The electroencephalography cap—it looks much like a swimmer’s cap— is a fundamental tool for cognitive neuroscience.
The EEG cap fits snugly over the head, allowing the attached electrodes to record the brain’s spontaneous electrical activity. Any number of factors can throw off readings from this highly sensitive equipment, and Dan Klee, a recent graduate of the Clark Honors College, (right) considers every one of them every time he fits a subject with the cap.
The headgear, which can be uncomfortable, must be perfectly positioned, the calibration adjusted precisely for each subject. There is also the human element to consider: Klee must strike a perfect tone with his subjects, calming and defusing those who are apprehensive while projecting the authority necessary to ensure that a test is conducted properly.
It’s the kind of work that typically goes to a graduate student, given the expense of these tests and the demand to get things right the first time. And for Klee, one of precious few undergraduates in cognitive neuroscience entrusted to run these experiments, it’s been thrilling.
“I was game to do it—it was a great opportunity,” Klee said. “The EEG is the meat of the whole cognitive neuroscience process. This was an opportunity to really be doing serious research.”
Klee, in fact, has been game for anything asked of him since joining the laboratory of psychology professor Edward Awh three years ago to study visual working memory and attention.
Klee came to the university expecting to study music. But his real interest was psychology, and the more he studied it the faster he progressed; by sophomore year, he was convinced that he wanted to apply to graduate schools so he began mass-e-mailing professors in the hope of finding a position with a research laboratory. Awh was the first to respond, initiating a three-year relationship during which Klee has enjoyed the latitude to take on whatever interests him in the lab.

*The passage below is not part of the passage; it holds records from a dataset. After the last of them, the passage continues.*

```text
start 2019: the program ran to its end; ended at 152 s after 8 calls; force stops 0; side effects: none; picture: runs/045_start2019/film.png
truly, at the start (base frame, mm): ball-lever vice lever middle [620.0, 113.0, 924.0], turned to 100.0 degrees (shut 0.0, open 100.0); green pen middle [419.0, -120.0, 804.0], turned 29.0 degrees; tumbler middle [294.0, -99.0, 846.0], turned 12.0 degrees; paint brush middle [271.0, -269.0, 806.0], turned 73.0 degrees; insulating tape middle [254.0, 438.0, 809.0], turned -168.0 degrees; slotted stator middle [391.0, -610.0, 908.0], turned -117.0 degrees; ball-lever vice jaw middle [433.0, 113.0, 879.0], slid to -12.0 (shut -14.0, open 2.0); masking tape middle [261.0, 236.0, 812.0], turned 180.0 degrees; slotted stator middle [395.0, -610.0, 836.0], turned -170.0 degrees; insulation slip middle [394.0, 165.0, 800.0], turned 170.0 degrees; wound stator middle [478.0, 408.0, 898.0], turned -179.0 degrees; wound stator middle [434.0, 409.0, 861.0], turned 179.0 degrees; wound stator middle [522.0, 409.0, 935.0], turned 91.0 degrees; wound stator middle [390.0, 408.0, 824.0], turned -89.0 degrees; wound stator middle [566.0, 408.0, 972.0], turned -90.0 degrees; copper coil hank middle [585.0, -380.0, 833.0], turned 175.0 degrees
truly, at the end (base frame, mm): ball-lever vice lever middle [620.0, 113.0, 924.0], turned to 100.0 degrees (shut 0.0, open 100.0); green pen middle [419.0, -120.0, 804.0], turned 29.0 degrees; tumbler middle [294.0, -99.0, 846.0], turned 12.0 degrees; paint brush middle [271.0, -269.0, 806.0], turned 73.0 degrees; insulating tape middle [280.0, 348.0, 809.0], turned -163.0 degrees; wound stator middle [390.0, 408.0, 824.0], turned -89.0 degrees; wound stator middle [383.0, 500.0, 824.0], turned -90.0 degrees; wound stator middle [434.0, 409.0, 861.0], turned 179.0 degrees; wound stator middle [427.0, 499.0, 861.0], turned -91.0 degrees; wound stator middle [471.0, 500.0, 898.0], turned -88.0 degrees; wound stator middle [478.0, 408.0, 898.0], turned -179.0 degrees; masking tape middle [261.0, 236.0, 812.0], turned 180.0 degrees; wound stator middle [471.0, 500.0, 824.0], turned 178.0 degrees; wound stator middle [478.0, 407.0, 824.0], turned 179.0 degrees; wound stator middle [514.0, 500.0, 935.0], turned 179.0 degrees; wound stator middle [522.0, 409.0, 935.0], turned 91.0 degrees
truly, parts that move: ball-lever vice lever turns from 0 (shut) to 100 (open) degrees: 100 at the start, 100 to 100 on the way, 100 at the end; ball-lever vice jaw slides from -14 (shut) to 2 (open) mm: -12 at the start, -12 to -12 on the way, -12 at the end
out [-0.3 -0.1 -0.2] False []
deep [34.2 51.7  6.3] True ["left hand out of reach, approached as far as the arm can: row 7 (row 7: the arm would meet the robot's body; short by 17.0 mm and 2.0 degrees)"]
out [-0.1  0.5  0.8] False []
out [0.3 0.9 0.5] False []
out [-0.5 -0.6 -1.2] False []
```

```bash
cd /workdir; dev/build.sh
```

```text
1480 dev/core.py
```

Klee studies “visual crowding,” a phenomenon that limits our ability to recognize objects in peripheral vision. Research could bring educational benefits for individuals with attention deficit hyperactivity disorder and the development of learning tools for individuals with specific types of visual impairment.
Undergraduates in Awh’s laboratory start “in the trenches,” the professor said: They learn to develop theories and conduct experiments, recognizing that everything takes longer than the textbooks suggest. Graduate students generally handle data collection but Awh allows talented undergraduates such as Klee to help.
Klee, in fact, is a coauthor for three published papers developed by Awh’s lab, which will only strengthen his application to a PhD program.
His first published paper focused on “subitization,” which is the brain’s ability to instantaneously count, on sight, a number of items; it was published last year in the Journal of Neuroscience. The study incorporated use of the EEG cap; Klee learned the intricacies of the device first by observing a graduate student work with it, then by performing those experiments himself under supervision.
Awh credited Klee not just for his performance in running tests but for being able to join in the higher-level discussion between professors and graduate students about what those tests mean.
“Dan’s one of those students who is able to hold his own in these discussions,” Awh said. “That’s what I’m looking for in a student who wants to be a coauthor and a collaborator at that level. Dan has gone as far as any undergraduate research assistant in my lab for fourteen years.”